Controlling Emotional Eating

Lets get right into today’s Re-Powering Information: If you are over weight, chances are you have over eaten. Over eating is primarily done out of habit and even more over emotion. You can choose your emotion, happiness, sadness, nervous, excited, scared, confident, procrastinating, and so on. When you are trying to fill an emotional hunger, it’s a need that can never be met with food. Below are some tips from Real Age to control emotional eating. This is especially important as we enter the holiday season and so much of our family traditions are centered around food and emotions run at an all time high.
Controlling the Chemistry of Emotional Eating

Learning the science behind cravings is the first step toward controlling them
Our ancestors ate to survive. They ate because they were hungry, or maybe to celebrate a victory over a warring tribe. Us? We eat because we’re angry, bored, stressed, frustrated, depressed, watching a movie, too busy, not busy enough, getting together with friends, or ticked off because the Lions lost.
Here are three tricks to steady your emotions for weight control.
And when eating is the result of an emotional reaction -- where we substitute chocolate for a conversation, ice cream for a relaxing bath, or chips for a punching bag -- it isn’t as much about character as it is about chemistry.

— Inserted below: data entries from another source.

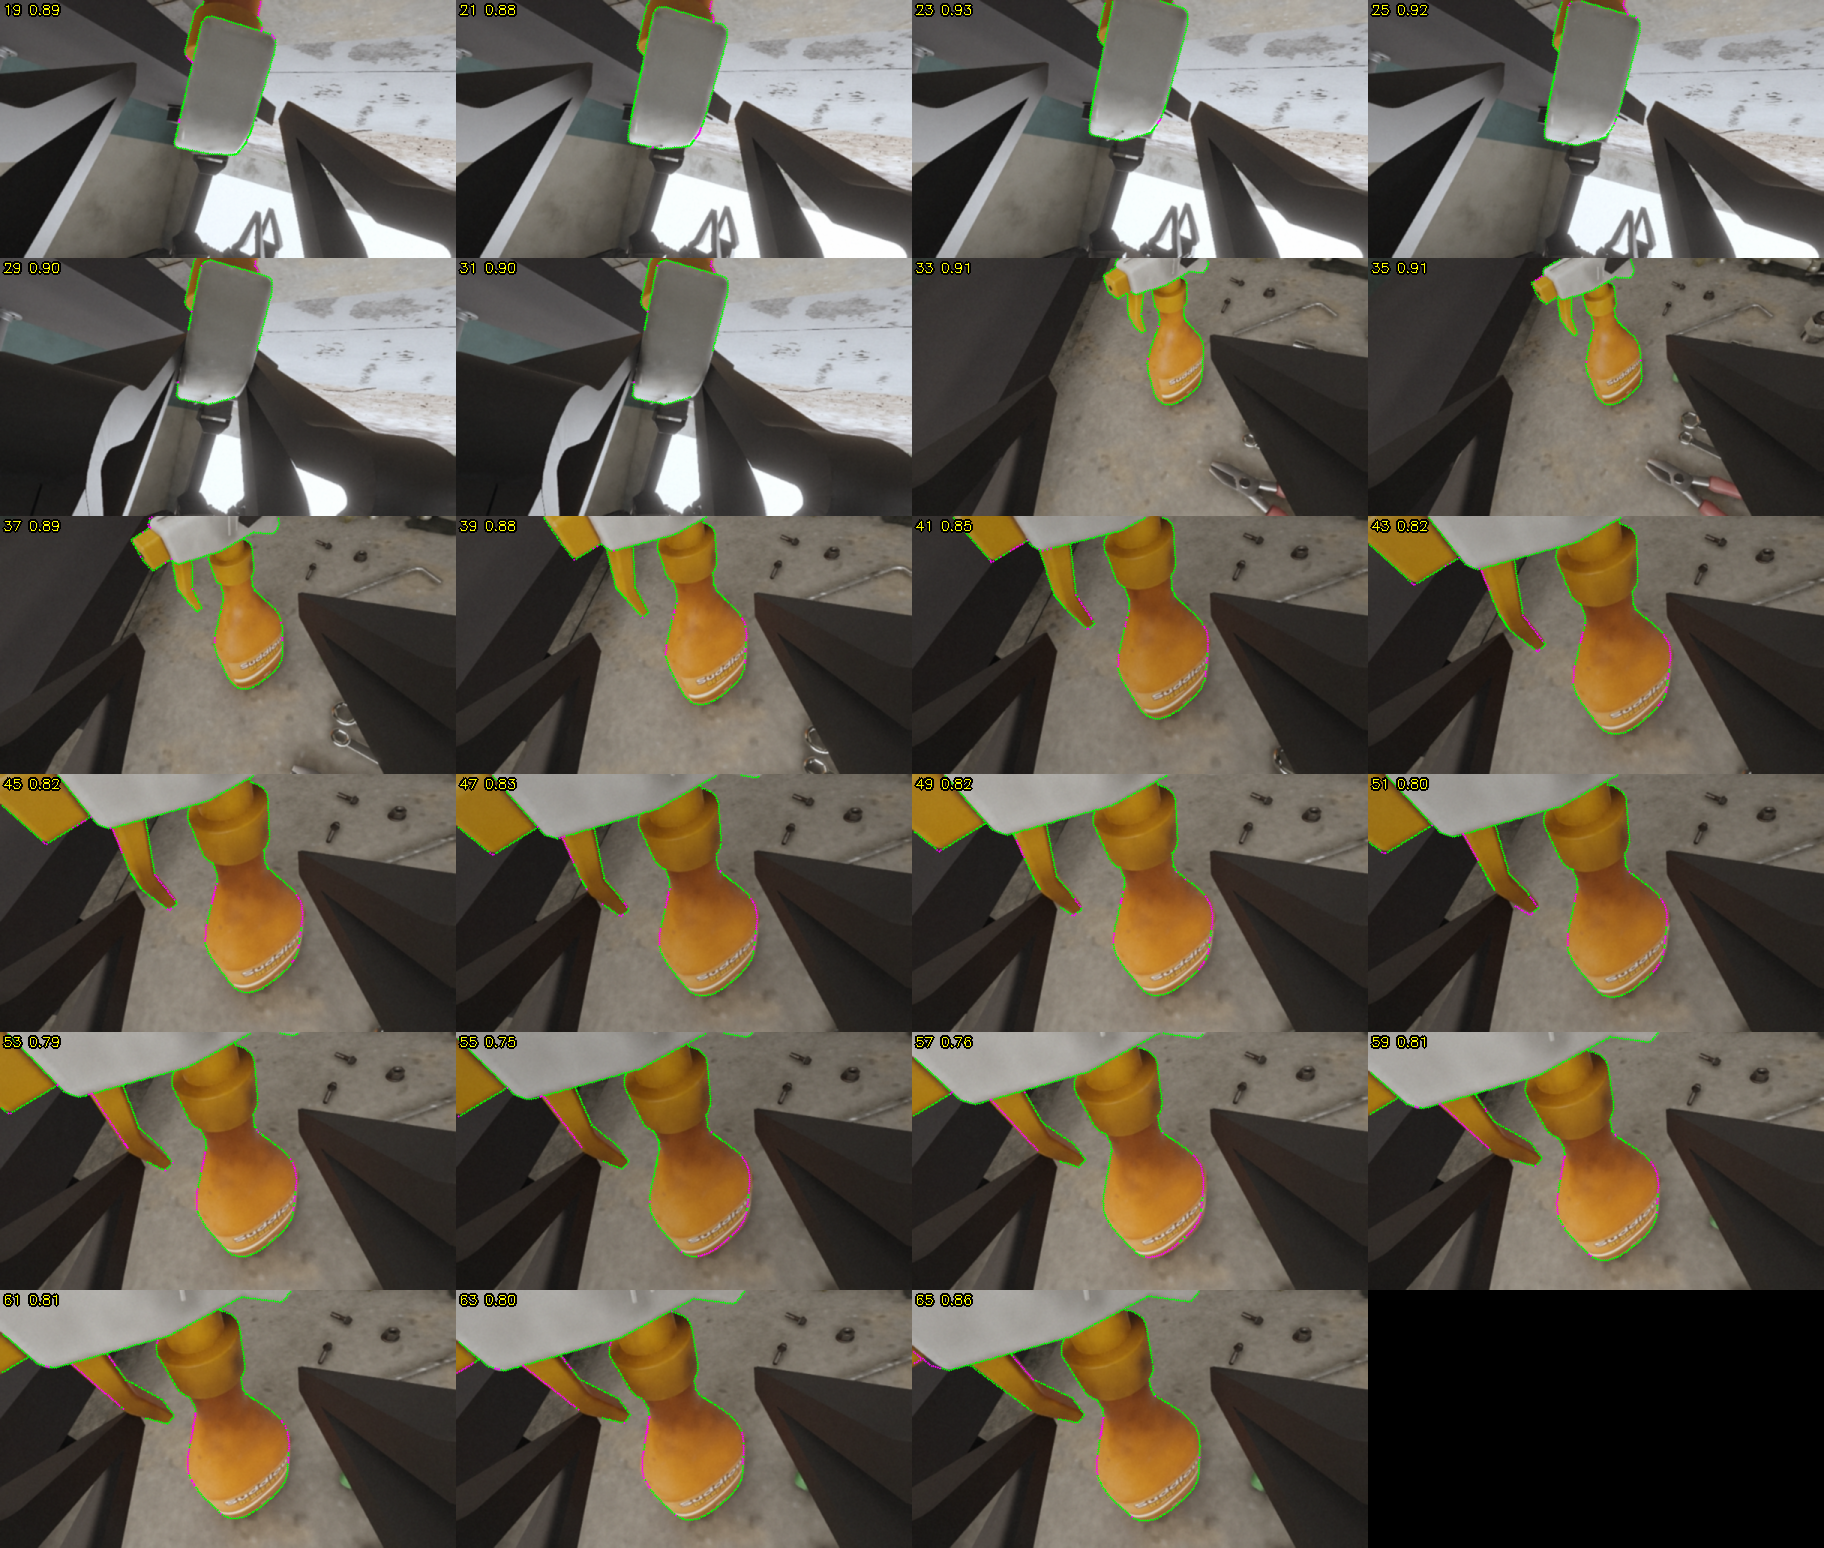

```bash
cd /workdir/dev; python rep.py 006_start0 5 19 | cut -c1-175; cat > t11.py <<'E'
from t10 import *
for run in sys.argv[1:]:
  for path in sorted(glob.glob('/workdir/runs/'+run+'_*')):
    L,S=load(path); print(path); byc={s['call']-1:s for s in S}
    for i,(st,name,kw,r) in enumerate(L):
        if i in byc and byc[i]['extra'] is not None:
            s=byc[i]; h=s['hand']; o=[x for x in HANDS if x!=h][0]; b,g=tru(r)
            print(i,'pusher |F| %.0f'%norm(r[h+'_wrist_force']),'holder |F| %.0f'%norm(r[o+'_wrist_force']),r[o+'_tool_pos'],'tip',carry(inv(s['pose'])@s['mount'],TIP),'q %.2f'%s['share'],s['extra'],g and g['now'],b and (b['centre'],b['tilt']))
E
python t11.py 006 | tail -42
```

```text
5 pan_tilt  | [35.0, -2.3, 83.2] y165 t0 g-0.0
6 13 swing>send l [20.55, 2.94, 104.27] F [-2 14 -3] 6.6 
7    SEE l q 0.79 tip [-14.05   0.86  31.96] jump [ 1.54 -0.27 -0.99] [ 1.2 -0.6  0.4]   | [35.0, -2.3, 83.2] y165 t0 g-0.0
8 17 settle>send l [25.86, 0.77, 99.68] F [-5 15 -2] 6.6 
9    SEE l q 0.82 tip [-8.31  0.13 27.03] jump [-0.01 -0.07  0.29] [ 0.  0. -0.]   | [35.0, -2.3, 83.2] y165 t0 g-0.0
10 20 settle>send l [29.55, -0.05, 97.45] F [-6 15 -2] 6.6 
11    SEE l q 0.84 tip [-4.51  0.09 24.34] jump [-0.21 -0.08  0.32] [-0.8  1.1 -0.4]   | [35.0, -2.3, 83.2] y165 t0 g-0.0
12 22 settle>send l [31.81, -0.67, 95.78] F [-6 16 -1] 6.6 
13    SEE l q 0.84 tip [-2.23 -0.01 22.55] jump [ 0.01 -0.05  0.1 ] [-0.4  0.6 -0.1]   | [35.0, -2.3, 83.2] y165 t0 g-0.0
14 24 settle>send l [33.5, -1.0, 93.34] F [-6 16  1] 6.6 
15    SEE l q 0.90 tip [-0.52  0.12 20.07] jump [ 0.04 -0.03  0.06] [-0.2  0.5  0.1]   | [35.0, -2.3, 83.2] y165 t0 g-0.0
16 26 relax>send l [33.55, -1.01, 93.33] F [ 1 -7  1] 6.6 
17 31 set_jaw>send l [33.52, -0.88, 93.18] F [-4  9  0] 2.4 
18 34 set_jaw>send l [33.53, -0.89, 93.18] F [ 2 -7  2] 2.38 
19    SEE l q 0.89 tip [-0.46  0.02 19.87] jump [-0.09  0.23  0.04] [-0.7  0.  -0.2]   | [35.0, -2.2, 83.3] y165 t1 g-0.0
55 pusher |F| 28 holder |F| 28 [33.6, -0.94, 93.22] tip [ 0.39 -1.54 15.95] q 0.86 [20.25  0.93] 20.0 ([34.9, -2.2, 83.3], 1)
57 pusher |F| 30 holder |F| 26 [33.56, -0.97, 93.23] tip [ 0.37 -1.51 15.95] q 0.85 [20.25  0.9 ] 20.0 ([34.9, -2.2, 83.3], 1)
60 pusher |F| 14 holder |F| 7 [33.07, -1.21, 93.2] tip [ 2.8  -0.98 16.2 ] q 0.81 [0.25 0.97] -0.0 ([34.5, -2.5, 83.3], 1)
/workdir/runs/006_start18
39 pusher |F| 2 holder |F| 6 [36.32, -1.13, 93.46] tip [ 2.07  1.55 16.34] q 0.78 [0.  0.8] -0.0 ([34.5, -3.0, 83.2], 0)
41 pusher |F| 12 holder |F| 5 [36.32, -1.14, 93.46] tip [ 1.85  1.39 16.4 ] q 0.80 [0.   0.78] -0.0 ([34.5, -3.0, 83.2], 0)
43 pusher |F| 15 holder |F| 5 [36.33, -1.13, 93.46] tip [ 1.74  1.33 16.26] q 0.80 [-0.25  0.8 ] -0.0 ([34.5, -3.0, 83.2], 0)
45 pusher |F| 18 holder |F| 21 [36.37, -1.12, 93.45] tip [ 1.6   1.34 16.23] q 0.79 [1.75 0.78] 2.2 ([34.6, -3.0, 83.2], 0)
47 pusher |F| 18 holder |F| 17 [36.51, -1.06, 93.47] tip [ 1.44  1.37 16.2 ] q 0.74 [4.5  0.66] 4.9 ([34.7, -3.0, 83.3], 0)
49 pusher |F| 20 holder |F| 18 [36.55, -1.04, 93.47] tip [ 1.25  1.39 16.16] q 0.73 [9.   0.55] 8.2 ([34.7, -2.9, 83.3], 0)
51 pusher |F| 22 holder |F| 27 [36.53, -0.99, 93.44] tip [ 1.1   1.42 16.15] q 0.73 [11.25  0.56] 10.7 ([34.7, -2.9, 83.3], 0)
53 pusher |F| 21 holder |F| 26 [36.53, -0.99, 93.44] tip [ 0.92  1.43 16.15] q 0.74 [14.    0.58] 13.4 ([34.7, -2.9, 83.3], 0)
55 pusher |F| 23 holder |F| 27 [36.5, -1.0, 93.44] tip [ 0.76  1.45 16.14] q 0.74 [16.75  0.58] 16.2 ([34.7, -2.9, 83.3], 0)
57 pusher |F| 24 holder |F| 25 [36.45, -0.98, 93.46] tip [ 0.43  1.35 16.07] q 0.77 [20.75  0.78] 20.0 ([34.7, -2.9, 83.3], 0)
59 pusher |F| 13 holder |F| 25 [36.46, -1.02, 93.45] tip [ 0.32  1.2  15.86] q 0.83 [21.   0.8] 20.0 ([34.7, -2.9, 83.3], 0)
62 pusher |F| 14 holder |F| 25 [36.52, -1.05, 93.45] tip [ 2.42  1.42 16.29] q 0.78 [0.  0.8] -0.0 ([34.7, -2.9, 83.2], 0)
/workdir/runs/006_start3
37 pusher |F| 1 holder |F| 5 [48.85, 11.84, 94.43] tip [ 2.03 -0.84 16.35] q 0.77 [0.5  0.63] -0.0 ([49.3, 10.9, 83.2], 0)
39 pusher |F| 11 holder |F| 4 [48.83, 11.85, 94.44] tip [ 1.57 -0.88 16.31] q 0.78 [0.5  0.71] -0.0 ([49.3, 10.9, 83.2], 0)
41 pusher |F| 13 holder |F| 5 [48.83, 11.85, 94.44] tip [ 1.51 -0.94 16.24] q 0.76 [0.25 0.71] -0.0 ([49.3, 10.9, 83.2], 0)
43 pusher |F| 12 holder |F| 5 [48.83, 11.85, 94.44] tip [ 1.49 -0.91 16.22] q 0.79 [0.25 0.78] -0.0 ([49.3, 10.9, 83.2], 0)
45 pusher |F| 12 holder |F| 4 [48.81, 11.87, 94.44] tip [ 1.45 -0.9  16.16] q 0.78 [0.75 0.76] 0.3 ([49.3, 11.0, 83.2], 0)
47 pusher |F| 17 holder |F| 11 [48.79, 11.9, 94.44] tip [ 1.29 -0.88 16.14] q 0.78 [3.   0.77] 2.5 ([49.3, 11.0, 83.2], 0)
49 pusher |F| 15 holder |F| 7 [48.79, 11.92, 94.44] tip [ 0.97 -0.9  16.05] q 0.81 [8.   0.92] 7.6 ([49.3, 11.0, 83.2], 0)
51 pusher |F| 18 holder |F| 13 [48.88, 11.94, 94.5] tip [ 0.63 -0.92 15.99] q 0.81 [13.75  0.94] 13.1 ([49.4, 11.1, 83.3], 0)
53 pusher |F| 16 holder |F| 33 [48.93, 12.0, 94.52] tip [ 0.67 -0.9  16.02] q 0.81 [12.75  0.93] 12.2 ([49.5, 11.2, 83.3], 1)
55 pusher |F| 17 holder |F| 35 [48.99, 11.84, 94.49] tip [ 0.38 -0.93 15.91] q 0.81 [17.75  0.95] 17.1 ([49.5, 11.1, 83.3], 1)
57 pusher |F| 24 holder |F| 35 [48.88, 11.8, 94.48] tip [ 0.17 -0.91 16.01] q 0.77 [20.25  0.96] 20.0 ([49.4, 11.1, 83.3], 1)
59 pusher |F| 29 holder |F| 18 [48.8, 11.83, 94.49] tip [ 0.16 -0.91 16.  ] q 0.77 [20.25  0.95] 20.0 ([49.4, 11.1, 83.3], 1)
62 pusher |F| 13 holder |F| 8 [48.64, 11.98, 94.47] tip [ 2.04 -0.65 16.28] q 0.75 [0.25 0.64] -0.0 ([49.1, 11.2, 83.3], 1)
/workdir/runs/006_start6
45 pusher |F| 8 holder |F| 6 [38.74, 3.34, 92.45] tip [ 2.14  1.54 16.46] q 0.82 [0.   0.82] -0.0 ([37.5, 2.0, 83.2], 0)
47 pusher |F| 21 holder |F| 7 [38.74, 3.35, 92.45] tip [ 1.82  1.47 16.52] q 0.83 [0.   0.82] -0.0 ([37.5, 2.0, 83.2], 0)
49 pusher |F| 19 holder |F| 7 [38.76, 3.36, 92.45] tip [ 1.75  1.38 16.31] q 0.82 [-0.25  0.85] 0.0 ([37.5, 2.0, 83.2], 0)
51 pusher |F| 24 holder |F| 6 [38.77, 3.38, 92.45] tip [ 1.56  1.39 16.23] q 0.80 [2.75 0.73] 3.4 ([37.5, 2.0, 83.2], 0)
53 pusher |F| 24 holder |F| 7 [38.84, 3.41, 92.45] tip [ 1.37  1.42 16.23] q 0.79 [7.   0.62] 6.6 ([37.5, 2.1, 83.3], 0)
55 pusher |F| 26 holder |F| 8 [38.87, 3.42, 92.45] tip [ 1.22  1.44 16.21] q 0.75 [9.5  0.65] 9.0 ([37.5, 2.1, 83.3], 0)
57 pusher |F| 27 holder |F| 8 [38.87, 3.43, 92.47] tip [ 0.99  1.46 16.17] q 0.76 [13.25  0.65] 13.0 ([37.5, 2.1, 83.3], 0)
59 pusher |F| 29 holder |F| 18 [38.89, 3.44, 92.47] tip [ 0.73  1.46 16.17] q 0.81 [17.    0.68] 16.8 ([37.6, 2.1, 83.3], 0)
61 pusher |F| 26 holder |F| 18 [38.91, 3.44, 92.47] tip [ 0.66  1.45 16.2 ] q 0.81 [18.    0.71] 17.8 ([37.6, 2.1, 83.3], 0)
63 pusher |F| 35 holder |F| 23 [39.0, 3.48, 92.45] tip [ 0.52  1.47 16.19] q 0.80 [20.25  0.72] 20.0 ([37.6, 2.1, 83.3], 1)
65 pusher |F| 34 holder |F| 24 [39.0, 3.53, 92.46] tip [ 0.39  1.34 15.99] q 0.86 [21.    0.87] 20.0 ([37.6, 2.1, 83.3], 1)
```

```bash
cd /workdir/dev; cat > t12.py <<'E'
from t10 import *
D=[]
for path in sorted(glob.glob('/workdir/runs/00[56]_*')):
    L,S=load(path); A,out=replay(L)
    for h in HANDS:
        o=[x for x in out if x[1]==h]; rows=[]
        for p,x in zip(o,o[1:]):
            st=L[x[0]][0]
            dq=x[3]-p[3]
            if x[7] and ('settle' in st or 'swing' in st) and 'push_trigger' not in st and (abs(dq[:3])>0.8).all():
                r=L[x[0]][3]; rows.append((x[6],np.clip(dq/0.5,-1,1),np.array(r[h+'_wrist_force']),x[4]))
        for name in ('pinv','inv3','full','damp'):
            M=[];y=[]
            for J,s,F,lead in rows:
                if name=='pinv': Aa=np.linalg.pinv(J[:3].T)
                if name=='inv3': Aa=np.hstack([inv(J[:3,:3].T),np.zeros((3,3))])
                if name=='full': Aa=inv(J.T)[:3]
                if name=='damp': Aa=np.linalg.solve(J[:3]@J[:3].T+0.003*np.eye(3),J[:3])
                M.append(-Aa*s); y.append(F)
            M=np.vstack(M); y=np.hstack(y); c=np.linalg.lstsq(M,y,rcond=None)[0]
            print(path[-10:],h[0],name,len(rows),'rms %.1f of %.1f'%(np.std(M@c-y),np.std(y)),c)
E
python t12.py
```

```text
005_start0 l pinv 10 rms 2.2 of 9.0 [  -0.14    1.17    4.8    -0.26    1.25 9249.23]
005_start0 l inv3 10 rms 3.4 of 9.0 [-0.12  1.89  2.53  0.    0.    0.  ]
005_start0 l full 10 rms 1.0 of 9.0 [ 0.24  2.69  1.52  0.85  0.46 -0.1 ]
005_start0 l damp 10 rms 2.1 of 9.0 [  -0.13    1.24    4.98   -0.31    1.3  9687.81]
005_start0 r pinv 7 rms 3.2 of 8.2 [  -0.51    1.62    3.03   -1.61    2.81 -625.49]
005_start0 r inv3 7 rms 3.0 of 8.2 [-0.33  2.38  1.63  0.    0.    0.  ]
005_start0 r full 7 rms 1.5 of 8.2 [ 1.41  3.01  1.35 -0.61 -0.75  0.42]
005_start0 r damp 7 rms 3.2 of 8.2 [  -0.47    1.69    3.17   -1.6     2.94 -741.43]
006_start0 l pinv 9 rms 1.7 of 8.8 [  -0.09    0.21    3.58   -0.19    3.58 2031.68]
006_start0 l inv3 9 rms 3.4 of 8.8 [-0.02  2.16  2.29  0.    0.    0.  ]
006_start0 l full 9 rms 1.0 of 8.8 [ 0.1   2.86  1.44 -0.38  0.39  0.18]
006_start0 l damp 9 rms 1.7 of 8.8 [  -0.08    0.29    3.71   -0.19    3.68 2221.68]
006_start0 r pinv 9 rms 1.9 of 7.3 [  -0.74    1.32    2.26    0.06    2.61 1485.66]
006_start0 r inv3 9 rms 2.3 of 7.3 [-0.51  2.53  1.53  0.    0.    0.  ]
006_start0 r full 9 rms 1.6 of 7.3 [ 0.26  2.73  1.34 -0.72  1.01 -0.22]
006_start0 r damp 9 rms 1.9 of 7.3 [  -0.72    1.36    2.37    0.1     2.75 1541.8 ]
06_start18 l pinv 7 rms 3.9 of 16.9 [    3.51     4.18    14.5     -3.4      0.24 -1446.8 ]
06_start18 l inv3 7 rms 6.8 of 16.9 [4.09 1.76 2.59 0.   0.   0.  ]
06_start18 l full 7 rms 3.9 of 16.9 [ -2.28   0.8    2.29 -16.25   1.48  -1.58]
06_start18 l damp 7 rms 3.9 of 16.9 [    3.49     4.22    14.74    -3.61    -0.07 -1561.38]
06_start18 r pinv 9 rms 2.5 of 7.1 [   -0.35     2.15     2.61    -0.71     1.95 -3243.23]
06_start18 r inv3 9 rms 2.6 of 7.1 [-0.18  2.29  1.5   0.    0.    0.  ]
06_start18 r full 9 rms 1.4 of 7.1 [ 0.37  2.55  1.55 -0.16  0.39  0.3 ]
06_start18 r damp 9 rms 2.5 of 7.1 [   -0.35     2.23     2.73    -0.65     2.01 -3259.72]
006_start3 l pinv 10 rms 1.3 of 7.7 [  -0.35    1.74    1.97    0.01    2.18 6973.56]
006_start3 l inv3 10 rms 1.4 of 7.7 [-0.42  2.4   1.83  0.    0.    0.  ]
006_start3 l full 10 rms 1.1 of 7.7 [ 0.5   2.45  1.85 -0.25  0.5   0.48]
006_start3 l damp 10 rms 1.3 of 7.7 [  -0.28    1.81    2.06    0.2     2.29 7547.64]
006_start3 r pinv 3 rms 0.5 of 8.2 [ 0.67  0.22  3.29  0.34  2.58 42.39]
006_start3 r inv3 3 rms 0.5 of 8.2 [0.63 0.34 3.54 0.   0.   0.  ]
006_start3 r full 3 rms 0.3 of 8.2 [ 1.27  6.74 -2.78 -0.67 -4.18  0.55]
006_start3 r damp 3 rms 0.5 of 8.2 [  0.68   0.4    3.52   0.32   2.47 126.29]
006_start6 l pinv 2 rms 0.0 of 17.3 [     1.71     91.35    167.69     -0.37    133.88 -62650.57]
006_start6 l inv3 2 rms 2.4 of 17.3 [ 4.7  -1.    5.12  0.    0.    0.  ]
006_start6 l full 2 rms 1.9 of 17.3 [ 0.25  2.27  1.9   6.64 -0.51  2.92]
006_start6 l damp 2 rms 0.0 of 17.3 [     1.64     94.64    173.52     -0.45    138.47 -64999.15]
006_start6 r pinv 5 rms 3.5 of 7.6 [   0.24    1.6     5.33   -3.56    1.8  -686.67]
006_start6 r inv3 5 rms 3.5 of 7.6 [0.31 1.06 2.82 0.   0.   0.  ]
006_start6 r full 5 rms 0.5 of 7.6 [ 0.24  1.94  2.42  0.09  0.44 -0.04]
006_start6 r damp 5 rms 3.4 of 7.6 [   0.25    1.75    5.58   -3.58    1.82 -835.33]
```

Brain chemicals not only influence your emotions but also provide the foundation for why you eat at certain times. Here are a few examples:
• Norepinephrine: This is the caveman fight-or-flight chemical. It’s what tells you to tangle with a saber-toothed tiger or hightail it to the safety of your hut.
• Serotonin: This is the James Brown of neurotransmitters. It makes you feel good (Hey!) and is a major target of antidepressants.
• Dopamine: This is the brain’s fun house. It’s a pleasure and reward system and is particularly sensitive to addictions. It’s also the one that helps you feel no pain.
• GABA (gamma-aminobutyric acid): This one is the English Patient of amino acids. It makes you feel like a zombie and is one of the ways that anesthesia may work to reduce your responsiveness to the outside world.
• Nitric oxide: This is your meditation-like chemical. It helps calm you. This powerful neuropeptide is usually a very short-lived gas that also relaxes the blood vessels of the body.
Now, the real question is what do all these chemicals have to do with whether you snack on a Hershey bar or a plum? Read on.
The Brain Chemical/Food Relationship
Let’s use serotonin as an example of this relationship. Picture your brain as a small pinball machine. You have millions of neurotransmitters that are sending messages to and from one another. When your serotonin transmitters fire the signals, they send the message throughout your brain that you feel good; this message is strongest when that feel-good pinball is frenetically bouncing around in your brain, racking up tons of yeah-baby points along the way.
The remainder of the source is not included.